Сегодня привязчивое видение изводило его с самого утра. Он пытался избыть муку в бесцельной ходьбе по кабинету, в телефонных разговорах, в чтении деловых бумаг наконец, но вязкая фата-моргана по-прежнему не оставляла его, иссушающе выматывая душу.
К концу дня пытка сделалась почти нестерпимой. И тогда он всё же решил прибегнуть к средству, от которого до сих пор отказывался, приучив себя не доверять до конца никогда и никому. Но прежде чем вызвать помощника для вынужденного разговора, он включил магнитофонную запись: на всякий случай соглашение должно быть зафиксировано.
Тот появился на пороге чуть ли не одновременно со звонком - как всегда, вытянутый в чуткую струнку, докладная папочка в руке прижата к боку, наглядно демонстрируя высшую степень постоянной готовности.

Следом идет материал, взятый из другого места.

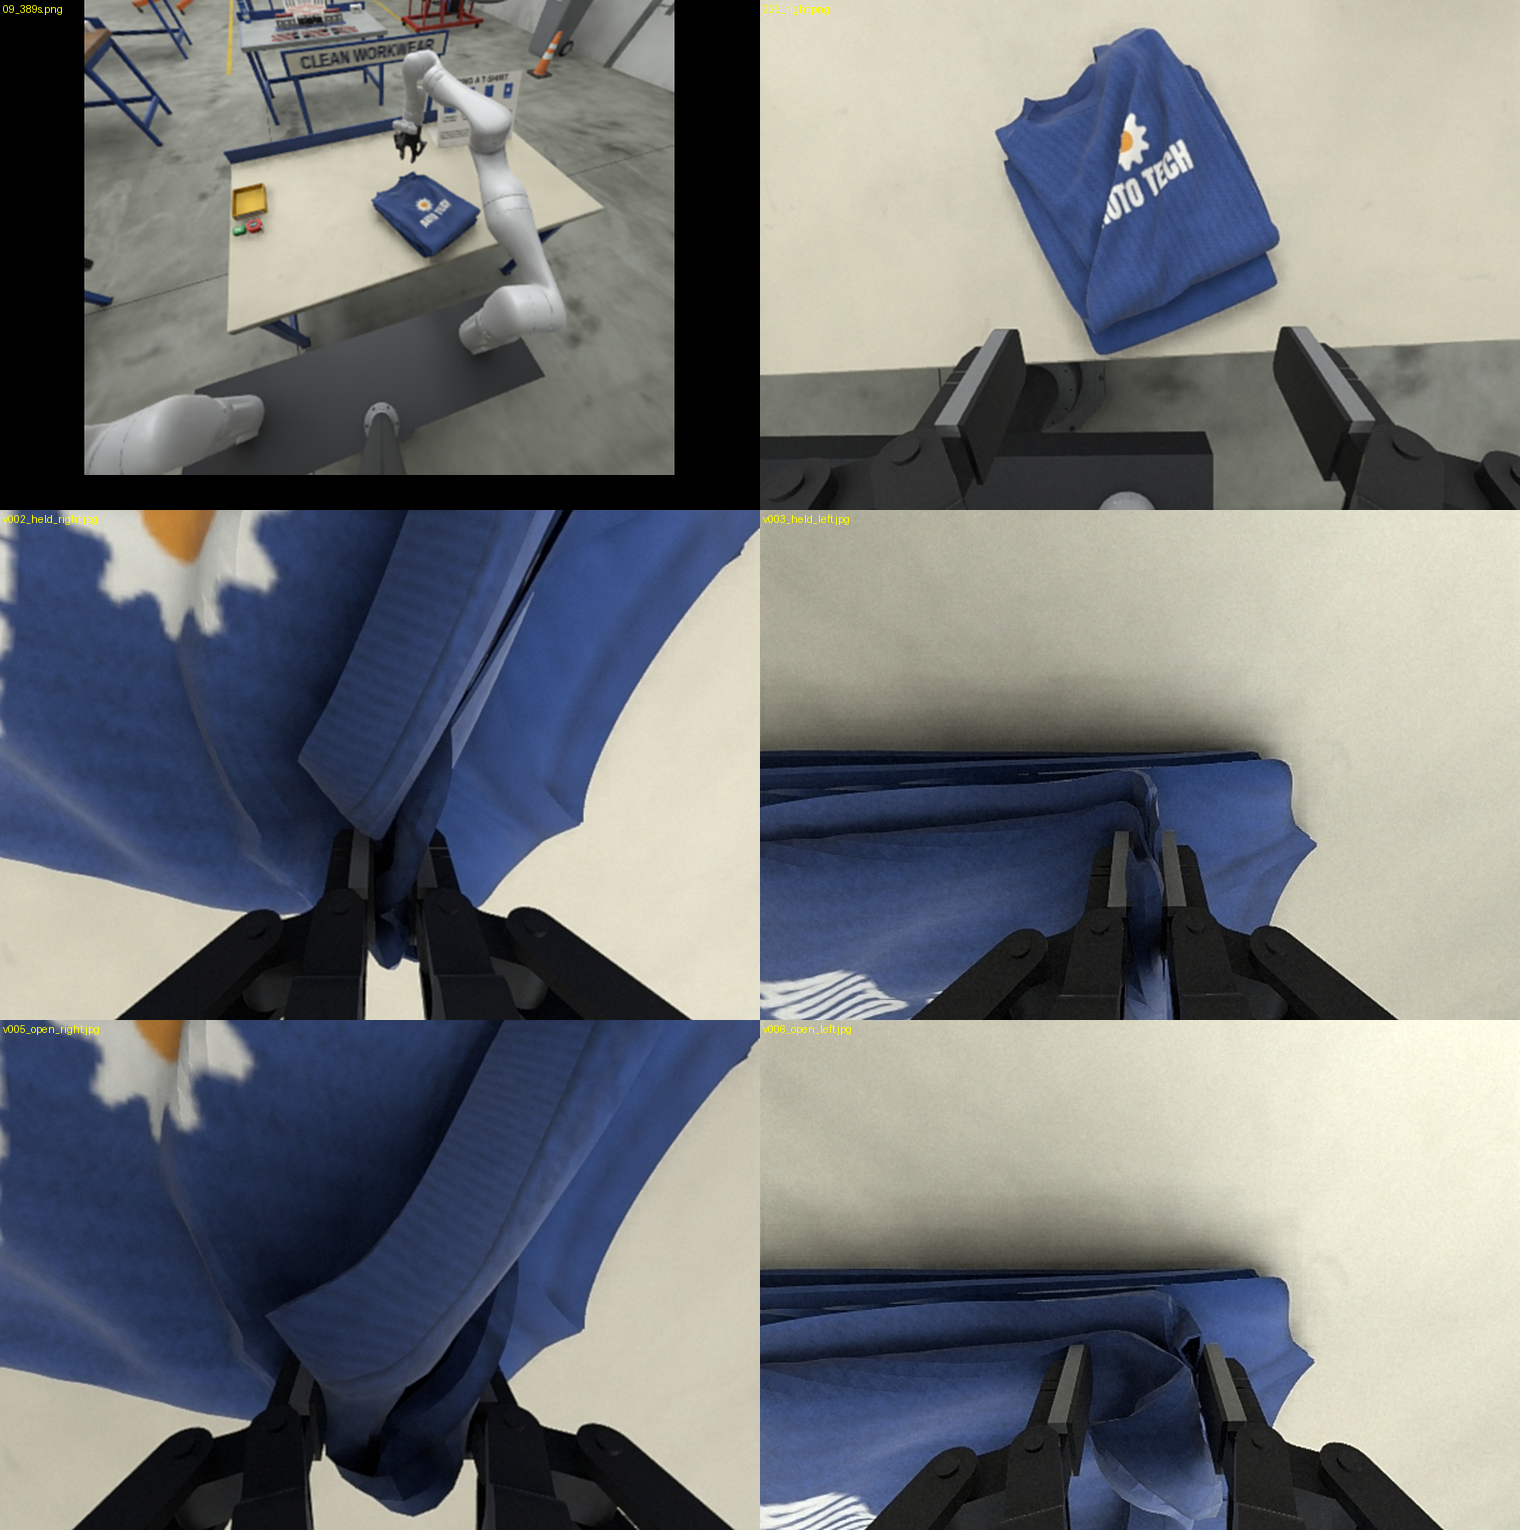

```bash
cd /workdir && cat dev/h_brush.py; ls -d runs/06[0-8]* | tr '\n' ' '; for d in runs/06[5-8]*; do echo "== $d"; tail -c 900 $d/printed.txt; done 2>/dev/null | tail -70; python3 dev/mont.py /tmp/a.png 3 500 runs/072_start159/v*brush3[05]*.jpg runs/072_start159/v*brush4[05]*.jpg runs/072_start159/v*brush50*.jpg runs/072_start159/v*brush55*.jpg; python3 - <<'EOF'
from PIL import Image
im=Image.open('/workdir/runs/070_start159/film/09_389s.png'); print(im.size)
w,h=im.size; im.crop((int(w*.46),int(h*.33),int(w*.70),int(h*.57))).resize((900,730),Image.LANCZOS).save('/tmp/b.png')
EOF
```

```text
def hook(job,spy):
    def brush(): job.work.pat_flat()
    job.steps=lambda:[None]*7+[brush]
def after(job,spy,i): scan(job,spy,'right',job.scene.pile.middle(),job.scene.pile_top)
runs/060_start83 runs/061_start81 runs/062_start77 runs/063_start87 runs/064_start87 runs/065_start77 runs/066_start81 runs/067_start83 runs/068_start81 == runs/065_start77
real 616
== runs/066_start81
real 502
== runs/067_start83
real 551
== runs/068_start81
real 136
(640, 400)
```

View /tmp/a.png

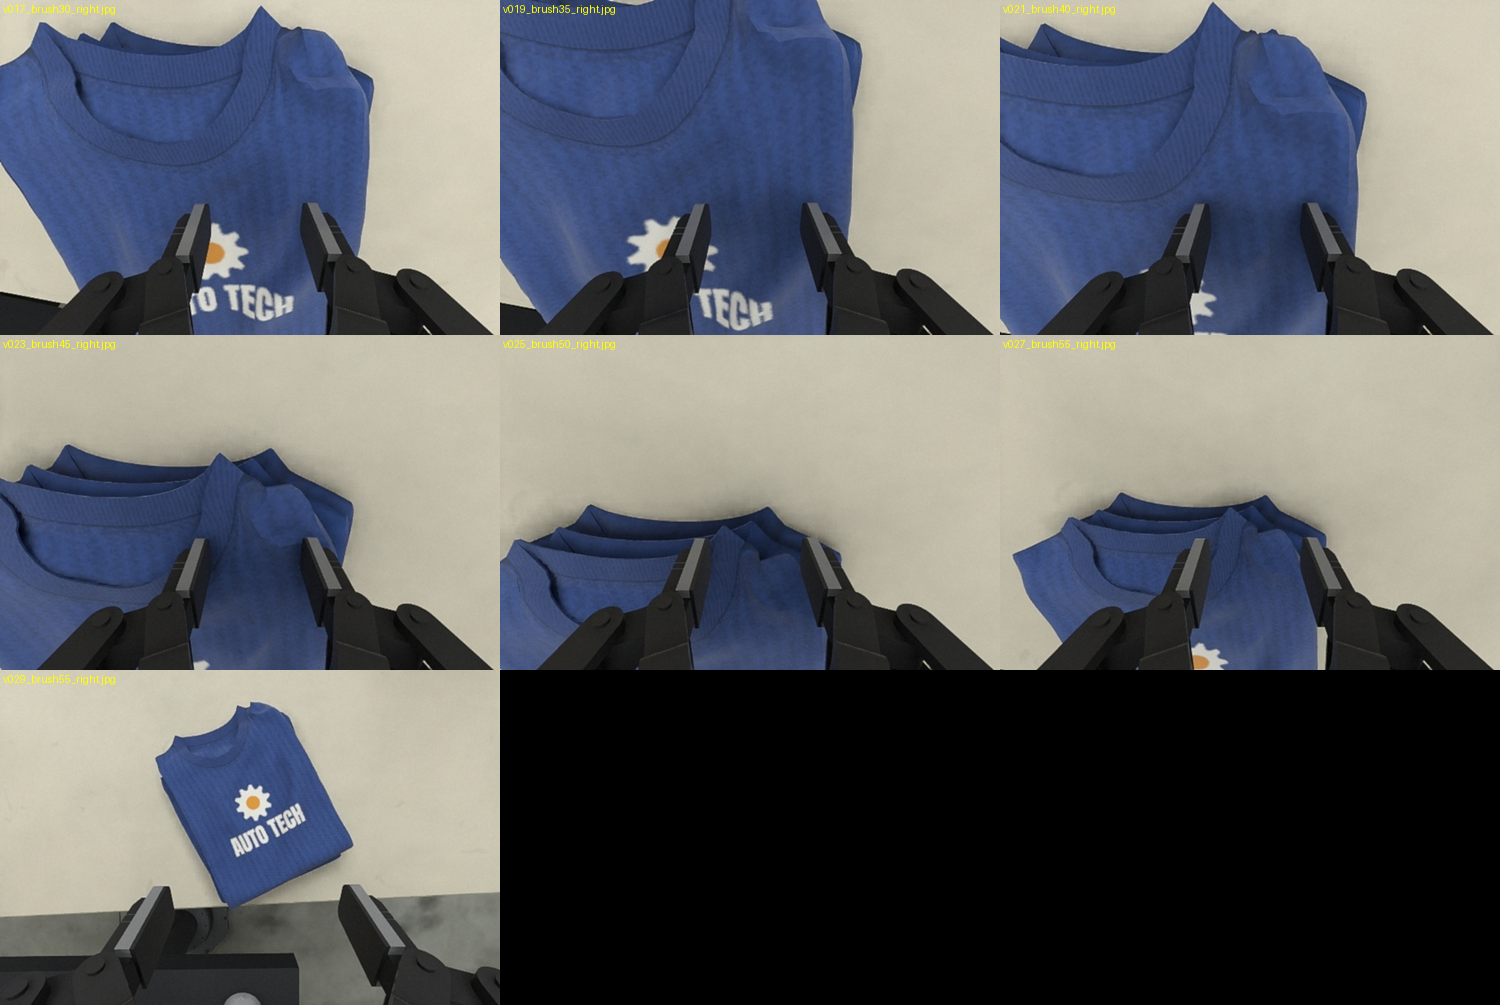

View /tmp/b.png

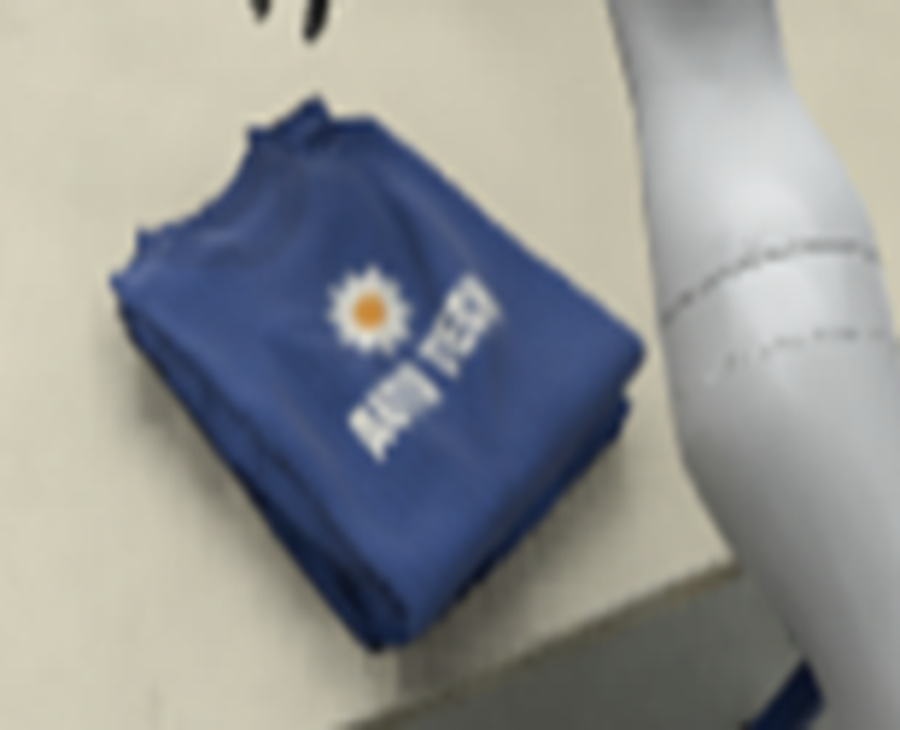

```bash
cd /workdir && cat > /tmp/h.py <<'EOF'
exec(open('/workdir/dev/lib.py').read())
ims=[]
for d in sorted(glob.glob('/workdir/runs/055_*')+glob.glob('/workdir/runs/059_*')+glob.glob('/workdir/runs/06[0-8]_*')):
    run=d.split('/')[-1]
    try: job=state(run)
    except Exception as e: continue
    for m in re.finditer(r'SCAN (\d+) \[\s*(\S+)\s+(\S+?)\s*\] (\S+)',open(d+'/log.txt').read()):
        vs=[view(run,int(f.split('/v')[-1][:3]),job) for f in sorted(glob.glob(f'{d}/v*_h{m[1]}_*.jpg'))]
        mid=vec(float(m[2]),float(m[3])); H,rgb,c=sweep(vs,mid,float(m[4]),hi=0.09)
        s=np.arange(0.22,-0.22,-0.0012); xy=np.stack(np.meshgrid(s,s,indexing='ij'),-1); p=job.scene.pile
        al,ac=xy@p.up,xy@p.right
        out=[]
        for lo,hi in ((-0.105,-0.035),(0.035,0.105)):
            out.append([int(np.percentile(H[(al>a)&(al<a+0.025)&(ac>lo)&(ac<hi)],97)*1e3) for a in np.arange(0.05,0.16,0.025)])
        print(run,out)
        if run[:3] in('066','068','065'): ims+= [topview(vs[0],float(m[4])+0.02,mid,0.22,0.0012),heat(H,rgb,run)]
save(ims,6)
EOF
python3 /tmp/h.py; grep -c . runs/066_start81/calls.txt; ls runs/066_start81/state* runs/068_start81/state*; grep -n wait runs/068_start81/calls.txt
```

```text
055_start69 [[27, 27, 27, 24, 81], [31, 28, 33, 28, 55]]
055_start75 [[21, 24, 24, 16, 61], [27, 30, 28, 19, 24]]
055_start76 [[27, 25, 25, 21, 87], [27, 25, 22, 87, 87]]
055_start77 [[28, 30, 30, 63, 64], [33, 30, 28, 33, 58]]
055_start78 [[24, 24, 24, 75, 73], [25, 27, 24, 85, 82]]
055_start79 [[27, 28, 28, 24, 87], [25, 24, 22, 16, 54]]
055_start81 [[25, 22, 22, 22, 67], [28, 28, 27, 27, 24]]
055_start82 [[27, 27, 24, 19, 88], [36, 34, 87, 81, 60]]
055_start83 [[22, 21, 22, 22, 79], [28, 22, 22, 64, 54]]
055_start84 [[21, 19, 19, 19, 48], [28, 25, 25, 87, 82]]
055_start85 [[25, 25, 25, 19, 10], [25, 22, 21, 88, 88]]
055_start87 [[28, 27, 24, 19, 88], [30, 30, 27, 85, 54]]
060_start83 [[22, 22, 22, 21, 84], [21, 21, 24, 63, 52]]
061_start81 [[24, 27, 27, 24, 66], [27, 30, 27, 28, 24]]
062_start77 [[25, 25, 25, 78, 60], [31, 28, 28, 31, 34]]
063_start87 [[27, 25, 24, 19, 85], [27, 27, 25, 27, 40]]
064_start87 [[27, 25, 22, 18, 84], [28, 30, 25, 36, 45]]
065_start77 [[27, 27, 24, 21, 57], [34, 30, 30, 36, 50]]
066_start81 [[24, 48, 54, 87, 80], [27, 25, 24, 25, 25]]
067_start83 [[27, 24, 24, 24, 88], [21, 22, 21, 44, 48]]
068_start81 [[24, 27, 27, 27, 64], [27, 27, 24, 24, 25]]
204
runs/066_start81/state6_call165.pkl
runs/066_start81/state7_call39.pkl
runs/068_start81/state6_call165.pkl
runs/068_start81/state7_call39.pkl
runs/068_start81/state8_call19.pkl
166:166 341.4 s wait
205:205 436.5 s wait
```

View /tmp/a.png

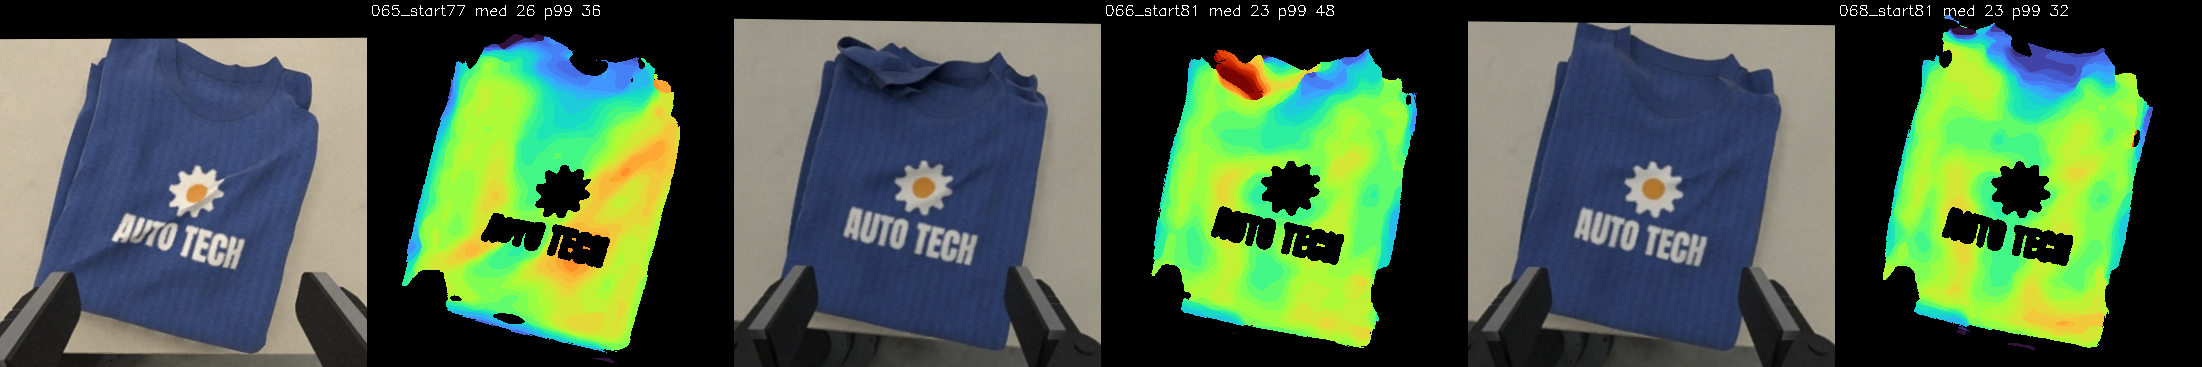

- Иосиф Виссарионович, - еле слышно прошелестело с порога. - Слушаюсь.
- Вот что, голова, - подступаясь к делу, он еще угнетался сомнением, тянул время, прицеливался, - слушай меня внимательно. Там у меня, - он слегка повел взглядом в сторону смежной комнаты, - есть кое-что. Понимаешь?
У того мгновенно напряглись глаза, кадык на тонкой шее судорожно дернулся, туловище подобралось и вытянулось: казалось, помощник приготовился взлететь по малейшему его знаку.
- Понимаю, товарищ Сталин. - Слова уже не звучали, а невесомо слетали с губ. - Слушаюсь.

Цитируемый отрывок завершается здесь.